Comment by jsheard

8 hours ago

Does anyone know if M3 support is likely to lead to M4 or M5 support in relatively short order? AIUI M3 took a long time because it was a substantial departure from M1/M2, especially in the GPU architecture, but I don't know if M4 or M5 made similar leaps.

The main reason M3 took a long time isn't related to m3 itself, but rather that the asahi project took on a ton of tech debt to get M1/M2 working. M3 wasn't too difficult, but before taking on the additional tech debt, the Asahi team focused on getting all of their changes upstreamed to the linux kernel.

  • The main developer was also the target of a harassment campaign from a place that has pushed other targets to straight up suicide. That took almost all of their energy for the last year and they ended up quitting.

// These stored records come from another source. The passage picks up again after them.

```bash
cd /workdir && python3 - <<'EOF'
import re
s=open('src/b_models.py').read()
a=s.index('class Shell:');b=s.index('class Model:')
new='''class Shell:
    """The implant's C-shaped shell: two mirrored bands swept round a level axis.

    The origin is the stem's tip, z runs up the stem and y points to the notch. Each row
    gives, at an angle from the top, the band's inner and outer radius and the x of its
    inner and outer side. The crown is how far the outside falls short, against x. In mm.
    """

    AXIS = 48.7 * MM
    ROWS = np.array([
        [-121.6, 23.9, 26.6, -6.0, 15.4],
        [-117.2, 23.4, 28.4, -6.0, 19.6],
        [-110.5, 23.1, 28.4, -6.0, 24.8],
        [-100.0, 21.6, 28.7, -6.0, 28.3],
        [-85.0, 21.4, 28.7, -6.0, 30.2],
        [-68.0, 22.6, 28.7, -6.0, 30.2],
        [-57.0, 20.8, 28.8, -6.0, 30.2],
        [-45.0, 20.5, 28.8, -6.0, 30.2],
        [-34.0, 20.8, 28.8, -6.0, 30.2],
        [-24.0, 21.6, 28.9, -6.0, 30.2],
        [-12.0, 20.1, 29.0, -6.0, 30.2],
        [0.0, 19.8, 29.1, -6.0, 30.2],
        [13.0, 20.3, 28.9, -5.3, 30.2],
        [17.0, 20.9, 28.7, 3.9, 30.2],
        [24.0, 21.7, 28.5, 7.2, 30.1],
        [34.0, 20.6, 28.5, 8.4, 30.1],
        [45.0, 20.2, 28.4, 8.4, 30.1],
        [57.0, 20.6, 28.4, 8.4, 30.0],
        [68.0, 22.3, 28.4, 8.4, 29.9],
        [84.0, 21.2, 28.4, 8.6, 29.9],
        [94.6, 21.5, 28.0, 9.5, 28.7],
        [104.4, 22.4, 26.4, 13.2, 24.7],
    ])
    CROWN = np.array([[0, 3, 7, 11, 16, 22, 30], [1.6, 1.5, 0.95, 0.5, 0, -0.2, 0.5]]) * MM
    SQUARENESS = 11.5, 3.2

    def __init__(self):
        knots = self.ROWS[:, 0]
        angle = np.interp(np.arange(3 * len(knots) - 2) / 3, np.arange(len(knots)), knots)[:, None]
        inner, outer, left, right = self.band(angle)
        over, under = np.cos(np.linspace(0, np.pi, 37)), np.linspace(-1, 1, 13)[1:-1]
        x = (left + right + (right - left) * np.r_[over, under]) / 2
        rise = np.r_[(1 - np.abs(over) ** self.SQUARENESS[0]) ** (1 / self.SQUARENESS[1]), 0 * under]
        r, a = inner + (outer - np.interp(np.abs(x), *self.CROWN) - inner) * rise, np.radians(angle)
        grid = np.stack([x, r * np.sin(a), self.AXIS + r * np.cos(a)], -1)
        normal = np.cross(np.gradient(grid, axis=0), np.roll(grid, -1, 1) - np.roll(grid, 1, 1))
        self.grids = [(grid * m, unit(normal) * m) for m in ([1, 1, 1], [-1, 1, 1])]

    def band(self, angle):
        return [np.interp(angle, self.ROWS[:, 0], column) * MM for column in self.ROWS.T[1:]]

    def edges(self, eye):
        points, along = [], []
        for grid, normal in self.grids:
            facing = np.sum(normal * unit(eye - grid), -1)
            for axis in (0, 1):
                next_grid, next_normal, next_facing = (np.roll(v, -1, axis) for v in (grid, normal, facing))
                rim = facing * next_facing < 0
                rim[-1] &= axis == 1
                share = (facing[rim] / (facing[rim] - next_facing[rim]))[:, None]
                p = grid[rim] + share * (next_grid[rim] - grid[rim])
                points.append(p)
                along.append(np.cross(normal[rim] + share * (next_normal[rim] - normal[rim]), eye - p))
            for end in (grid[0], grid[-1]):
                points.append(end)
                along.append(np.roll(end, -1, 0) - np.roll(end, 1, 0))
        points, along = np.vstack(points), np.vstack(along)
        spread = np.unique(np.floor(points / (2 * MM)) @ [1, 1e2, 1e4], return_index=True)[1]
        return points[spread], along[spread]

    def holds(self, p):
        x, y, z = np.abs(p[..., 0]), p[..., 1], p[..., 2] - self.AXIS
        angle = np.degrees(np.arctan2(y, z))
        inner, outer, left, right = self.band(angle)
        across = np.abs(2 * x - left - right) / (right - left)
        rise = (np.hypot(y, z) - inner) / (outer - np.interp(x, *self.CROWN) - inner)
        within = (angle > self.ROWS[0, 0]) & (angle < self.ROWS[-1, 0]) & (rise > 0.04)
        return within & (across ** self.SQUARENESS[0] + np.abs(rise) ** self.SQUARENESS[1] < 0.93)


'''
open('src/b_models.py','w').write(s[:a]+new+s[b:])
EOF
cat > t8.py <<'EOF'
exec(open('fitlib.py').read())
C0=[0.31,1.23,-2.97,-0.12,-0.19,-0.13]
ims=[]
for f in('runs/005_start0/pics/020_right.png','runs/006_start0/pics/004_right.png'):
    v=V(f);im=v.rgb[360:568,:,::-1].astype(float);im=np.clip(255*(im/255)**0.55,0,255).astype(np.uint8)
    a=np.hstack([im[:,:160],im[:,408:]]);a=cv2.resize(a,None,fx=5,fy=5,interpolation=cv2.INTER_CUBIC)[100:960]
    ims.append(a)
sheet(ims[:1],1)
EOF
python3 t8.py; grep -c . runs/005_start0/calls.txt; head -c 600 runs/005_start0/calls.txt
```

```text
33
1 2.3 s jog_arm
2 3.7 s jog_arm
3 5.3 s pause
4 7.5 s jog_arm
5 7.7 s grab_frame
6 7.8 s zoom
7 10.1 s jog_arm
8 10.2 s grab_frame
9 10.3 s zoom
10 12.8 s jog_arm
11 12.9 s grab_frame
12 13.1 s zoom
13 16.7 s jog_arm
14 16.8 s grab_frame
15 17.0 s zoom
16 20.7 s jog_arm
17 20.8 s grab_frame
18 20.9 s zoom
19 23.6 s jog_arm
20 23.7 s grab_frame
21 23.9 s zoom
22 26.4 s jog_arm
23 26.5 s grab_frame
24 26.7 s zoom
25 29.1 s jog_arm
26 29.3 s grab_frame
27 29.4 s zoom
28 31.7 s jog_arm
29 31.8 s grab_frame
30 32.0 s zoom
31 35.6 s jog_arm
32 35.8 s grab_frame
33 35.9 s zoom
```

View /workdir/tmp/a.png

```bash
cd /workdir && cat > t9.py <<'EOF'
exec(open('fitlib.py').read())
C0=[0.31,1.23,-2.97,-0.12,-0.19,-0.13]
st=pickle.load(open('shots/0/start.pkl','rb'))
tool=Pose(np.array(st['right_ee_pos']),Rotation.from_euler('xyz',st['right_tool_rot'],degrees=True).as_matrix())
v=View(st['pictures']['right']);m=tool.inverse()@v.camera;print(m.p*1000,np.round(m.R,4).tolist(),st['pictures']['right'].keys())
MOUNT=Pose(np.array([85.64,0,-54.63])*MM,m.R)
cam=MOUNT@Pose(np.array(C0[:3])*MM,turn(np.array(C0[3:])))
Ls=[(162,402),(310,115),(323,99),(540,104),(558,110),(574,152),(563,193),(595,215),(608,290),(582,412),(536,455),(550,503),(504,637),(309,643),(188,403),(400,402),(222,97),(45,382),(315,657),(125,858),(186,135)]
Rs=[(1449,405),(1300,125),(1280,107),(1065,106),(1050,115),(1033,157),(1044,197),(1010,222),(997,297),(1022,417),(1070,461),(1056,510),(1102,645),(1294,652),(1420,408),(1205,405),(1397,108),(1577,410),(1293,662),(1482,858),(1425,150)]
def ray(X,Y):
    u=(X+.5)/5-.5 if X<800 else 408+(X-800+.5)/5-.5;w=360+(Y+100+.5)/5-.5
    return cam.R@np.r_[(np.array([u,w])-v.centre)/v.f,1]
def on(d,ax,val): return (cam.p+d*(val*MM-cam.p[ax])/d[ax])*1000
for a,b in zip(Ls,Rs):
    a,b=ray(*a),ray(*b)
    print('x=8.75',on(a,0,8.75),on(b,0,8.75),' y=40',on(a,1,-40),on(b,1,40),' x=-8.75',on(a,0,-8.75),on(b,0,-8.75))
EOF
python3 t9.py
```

    •    > The main developer was also the target of a harassment campaign from a place that has pushed other targets to straight up suicide.
      

      Is this the Torvalds/Hector dispute that comes on the Google AI summary, or was this a three-letter agency type of harassment faced by Aaron Swartz?

      5 replies →

  • Prognosis is then that work for m4/m5 should be relatively straight line now that refactoring is done?

M4 is apparently even harder because of some new hardware-level page table protections.

Source from Asahi contributor: https://social.treehouse.systems/@sven/114278224116678776

The M5 reportedly has a newer generation GPU compared to the M3/M4. For one thing, the GPU-side Neural Accelerators are obviously new to the M5 series. Other stuff is harder to know for sure until it gets looked into from a technical POV.

  • It’s not like neural accelerators on non-Apple consumer hardware get much use on Linux, either, so that does not sound like much of a dealbreaker.

    • The matrix/tensor math units added to GPUs do see widespread use, both for running LLMs and for the ML-based upscaling used by most video games these days (eg. NVIDIA DLSS). The NPUs that are separate from the GPU and designed more with efficiency in mind rather than raw performance are a different thing, and that's what's still looking for a killer app in spite of all the marketing effort.